I believe this would be SC 2.4.11 Focus Not Obscured (Minimum) (Level AA). It directly addresses user openable, persistent disclosures and uses slide-out navigation as an example.
When the additional content is opened, it takes focus and the tab ring is constrained to the new content until it is dismissed. This modality is somewhat like a dialog, in that a user cannot navigate beyond the opened content by keyboard without dismissing it first (typically by pressing Esc). However, unlike in a modal dialog, in some implementations a pointer user may be able to interact with content outside the opened section without dismissing it. Since this pattern potentially creates an inequitable experience between keyboard and pointer users, it should be used cautiously. That said, it does prevent the opened content from obscuring the keyboard focus in the main content, and thus should pass this SC. This is described and demonstrated in a short video in the Knowbility article in the reference section, under the section heading Keep keyboard focus in the slide-out navigation until it's closed.
Did a little research, and I believe I misunderstood ActiveText
. Apparently it's for links that are being activated (pressed), not for the "active" link that corresponds to the current page.
@rkoller
in regard to updating the issue summary, instead of removing point 4 i wonder would it be the better choice to strike it through and leave a note
👍 Good idea.
on the other hand the active menu item for the current site is close to invisible, but that has already an issue for the none forced color mode (#3426468: Make the active menu item visually stand out more). so i wonder about two things, should the forced color mode with the active menu item be fixed in the aforementioned issue or within the scope of this issue?
I don't know. It may need more than a system-color
change.
I tested ActiveText
in all Edge Page Colors themes and using the emulation in Chromium DevTools. The color is indistinguishable from LinkText
. Shouldn't ActiveText
be a distinct color?
There was a Chromium bug related to this.
Here's a screenshot in Page Colors Dusk theme. The "Appearance" item is current and has the following CSS.

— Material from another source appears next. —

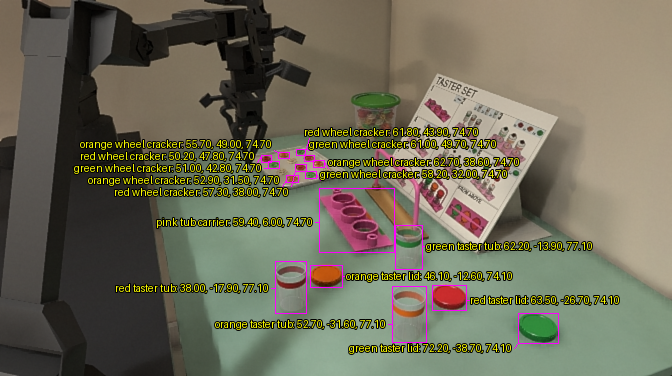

@media (forced-colors: active) {
.toolbar-button.current {
color: ActiveText;
}
}
Firefox uses a distinct color for ActiveText
.
maybe point 6 should be rescoped to the not visible bottom border in desktop view port and point 8 should be solely about the hamburger. that way the two images used are more appropriate? if you agree i can update both points in a follow up comment.
👍 Sounds good.
Adding a new issue: More actions button should have a border (related Slack discussion).
This may be fixed by 📌 Improve visibility of More actions menu button Active , but does the menu "Close" icon also need a border?
Add Usability tag to emphasize that I believe this also affects regular users. AFAIK, I have "normal" (though imperfect) vision.
Added 📌 Improve visibility of More actions menu button Active as a child issue. It's different from 🐛 The icon for the more actions button is not visible Active .
I was uncertain whether I should change the IS here.
Regarding tests, I suggest looking into calling the Nightwatch admin a11y tests with the --adminTheme
option.
Based on the README, this might be the command:
yarn test:nightwatch --tag a11y:admin --adminTheme gin
Just a heads-up that in
#3093378-35: Use ARIA disclosure pattern for submenu buttons in vertical toolbar orientation →
@cwilcox808 cautioned against using aria-label
instead of hidden text for buttons due to lack of support in translation software.
I inquired about similar concerns with other html elements for this issue in Slack.
I retract my previous comment about the interrupted menu right border. I now see it in Edge with Page Colors.
Suggestion for the remaining hard-to-see inline SVG icons:
- For the color issue, use
currentColor
in some form. - For the chevrons, give them a stroke with a larger width.
Here's POC CSS:
@media (forced-colors: active) {
svg[class*="toolbar"] path[stroke] {
stroke: currentColor
}
svg[class*="toolbar"] path[fill] {
fill: currentColor
}
:is(
.toolbar-button__chevron,
.admin-toolbar__expand-button-chevron
) path {
stroke-width: 5%;
stroke: currentColor;
}
}
Screenshot:
For IS #9 (gap in menu right border) I'm only seeing the issue in Firefox (Mac).
Also noticed another issue: The icon next to the username at top is hard to see. It may not be a UX / accessibility problem, though.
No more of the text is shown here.